僕は、新には真也の事を言わなかったから。何も言わない僕に、新はニヤリときれいな顔を歪ませる。
「知ってるよね?だって創の彼氏だもんね?」
「な…んで…」
バクバクと心臓が早くなる。握りしめた手に、汗がじわりと滲んでくる。
「あのね、創勘違いしてるようだから教えてあげる。真也が本当に好きなのは、僕なんだよ。」
くすりと笑い、そう言った新の言葉にめまいを感じた。
「真也ね、本当は僕に付き合ってって言ってきたんだよね。でも、僕真也のことよく知らないし。付き合ってすぐ別れるとかイヤだから、まずは創と付き合ってみてよってお願いしたの。
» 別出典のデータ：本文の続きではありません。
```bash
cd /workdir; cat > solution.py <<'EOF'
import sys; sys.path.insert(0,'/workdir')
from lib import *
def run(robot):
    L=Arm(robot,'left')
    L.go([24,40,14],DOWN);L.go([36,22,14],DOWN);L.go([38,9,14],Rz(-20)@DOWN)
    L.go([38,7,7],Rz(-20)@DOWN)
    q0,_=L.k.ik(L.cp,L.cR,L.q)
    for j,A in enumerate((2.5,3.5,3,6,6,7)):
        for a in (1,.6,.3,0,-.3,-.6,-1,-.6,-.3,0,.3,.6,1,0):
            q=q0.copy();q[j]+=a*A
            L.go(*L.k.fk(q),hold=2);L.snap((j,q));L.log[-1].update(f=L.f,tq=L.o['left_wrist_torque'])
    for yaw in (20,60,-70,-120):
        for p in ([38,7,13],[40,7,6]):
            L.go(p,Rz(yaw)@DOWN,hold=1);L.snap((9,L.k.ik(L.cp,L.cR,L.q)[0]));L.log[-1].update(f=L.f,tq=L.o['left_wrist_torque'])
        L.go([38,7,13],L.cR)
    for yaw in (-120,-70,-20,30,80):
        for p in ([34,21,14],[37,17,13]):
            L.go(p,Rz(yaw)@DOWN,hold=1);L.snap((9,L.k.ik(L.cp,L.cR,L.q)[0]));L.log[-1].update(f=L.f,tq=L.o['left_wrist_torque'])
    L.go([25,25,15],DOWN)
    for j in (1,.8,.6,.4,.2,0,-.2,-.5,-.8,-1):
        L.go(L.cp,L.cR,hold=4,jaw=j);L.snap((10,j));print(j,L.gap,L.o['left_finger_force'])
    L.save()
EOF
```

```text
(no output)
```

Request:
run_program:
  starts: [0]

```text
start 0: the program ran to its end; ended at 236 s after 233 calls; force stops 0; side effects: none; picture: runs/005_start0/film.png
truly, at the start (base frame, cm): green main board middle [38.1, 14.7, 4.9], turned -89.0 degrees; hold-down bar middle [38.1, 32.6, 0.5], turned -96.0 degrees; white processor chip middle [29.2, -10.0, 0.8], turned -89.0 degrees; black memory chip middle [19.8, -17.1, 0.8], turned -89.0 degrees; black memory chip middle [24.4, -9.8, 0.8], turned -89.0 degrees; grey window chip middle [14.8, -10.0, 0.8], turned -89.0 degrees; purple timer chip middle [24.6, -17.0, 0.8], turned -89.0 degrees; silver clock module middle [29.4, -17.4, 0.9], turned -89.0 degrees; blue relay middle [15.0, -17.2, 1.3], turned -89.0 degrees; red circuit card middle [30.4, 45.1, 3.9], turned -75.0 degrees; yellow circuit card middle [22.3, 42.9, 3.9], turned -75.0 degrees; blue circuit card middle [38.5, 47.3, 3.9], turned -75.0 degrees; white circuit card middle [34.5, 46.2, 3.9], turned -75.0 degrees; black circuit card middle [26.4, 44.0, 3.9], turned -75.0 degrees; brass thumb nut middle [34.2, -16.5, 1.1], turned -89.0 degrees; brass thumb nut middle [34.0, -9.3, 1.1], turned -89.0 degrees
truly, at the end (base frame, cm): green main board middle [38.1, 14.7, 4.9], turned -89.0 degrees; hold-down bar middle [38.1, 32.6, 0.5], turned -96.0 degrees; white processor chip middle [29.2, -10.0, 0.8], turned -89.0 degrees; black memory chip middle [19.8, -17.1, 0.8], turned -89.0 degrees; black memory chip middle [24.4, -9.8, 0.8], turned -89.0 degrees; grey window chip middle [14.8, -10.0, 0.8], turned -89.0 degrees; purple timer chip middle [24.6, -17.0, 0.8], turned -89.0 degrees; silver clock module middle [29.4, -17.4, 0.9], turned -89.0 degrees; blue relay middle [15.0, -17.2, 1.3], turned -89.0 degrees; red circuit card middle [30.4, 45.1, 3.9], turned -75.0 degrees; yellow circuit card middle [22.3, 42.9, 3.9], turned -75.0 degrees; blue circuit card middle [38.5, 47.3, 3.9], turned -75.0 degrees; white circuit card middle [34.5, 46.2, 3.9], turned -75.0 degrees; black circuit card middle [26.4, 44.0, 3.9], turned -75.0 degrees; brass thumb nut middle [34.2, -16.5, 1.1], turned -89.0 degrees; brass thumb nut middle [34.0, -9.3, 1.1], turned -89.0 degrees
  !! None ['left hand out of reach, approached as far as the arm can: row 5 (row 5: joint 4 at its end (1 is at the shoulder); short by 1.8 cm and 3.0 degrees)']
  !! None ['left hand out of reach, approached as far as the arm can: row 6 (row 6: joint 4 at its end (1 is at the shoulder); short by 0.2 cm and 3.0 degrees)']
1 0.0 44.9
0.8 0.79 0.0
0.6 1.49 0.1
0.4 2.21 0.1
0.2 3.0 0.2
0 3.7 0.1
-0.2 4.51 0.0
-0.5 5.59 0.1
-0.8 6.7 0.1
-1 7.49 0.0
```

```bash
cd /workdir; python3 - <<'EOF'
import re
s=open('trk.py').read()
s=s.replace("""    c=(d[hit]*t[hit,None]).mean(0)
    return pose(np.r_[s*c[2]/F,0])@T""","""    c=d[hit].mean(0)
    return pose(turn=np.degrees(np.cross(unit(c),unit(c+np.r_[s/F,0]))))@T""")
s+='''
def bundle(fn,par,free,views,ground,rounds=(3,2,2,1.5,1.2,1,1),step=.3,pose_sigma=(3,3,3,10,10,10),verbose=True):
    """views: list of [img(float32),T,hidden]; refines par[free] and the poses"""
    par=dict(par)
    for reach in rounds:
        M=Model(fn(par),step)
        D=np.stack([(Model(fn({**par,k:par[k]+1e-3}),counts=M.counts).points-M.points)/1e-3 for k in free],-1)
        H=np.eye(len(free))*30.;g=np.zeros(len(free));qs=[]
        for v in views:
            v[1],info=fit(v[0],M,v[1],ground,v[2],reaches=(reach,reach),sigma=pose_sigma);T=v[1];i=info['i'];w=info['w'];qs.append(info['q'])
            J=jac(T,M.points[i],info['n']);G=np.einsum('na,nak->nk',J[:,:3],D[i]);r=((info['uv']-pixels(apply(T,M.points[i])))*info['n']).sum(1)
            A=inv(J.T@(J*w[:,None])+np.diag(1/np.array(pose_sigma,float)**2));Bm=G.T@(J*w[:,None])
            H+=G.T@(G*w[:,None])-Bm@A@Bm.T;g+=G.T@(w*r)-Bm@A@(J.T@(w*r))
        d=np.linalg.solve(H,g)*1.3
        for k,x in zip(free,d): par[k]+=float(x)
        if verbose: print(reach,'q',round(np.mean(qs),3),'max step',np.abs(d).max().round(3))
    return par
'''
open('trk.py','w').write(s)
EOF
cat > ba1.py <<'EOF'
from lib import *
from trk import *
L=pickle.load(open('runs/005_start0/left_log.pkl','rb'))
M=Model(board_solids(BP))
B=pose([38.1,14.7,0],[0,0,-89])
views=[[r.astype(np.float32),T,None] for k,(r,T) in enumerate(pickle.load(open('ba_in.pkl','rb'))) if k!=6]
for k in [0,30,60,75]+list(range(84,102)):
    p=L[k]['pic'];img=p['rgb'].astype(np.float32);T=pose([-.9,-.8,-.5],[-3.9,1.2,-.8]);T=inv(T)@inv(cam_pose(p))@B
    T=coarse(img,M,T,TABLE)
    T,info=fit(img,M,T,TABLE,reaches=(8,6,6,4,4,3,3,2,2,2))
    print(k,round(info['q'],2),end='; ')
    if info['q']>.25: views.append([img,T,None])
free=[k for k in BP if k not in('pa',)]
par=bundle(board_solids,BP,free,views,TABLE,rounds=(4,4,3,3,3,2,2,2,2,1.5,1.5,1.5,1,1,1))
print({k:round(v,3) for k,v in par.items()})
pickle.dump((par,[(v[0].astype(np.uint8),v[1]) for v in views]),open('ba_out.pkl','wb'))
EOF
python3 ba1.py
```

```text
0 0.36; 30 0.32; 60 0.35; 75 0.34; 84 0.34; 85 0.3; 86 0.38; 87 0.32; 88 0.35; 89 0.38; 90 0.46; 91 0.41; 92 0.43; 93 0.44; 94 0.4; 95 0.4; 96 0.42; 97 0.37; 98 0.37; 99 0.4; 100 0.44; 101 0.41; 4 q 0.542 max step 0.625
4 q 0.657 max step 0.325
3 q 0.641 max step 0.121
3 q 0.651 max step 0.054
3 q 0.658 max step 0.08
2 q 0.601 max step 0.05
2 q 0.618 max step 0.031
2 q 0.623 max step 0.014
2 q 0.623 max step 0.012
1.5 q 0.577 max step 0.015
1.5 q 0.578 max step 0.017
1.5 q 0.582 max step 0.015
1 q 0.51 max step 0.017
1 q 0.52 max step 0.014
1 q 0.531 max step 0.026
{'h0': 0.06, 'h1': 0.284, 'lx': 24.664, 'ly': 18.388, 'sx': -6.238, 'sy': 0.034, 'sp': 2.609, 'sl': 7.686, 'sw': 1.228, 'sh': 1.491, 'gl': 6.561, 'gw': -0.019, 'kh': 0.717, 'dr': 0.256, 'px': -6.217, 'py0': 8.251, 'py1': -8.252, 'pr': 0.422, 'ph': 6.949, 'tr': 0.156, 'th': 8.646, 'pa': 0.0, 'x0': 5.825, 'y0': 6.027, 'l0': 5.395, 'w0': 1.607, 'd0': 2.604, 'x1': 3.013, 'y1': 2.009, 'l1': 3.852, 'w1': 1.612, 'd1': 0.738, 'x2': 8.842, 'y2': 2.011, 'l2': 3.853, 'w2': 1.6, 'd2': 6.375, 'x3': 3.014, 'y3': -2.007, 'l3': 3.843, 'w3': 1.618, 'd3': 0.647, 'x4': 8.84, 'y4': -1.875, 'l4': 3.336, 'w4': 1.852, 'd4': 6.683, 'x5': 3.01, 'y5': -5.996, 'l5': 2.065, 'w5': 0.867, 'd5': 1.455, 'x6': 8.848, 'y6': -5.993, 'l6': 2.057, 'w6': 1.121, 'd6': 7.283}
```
創から真也がどんな人か教えてもらって、いい人だったら付き合ってあげるって言ったんだよね。」
そう言ってクスクス笑う新。足が、がくがくと震える。僕はちゃんと息ができているんだろうか。
「なんで…」
「なんで今バラしたのかって?だって、創ちっとも僕に真也の話してくれないから。もしかして本気にしちゃってたらいけないと思って。真也には内緒にするように言ってるから。
あ、もしかしてもう本気だった?」
ニヤニヤと嫌らしい笑いを浮かべる新の態度に、唇を噛む。
「…ううん、本気じゃないよ…。おかしいと思ったんだよね、あんなかっこいい人が僕に告白してくるなんて」
「あははっ、だよねえ。創みたいな平凡、本気で相手する奴なんていないよ。よかったあ、創が傷つく前で。
真也の本当の目的をわかってくれたならさ、これからリサーチを続けて僕に報告してくれない?いいよね?」
「わかった…」
無表情で頷く僕を、新はひどく歪んだ笑顔で見ていた。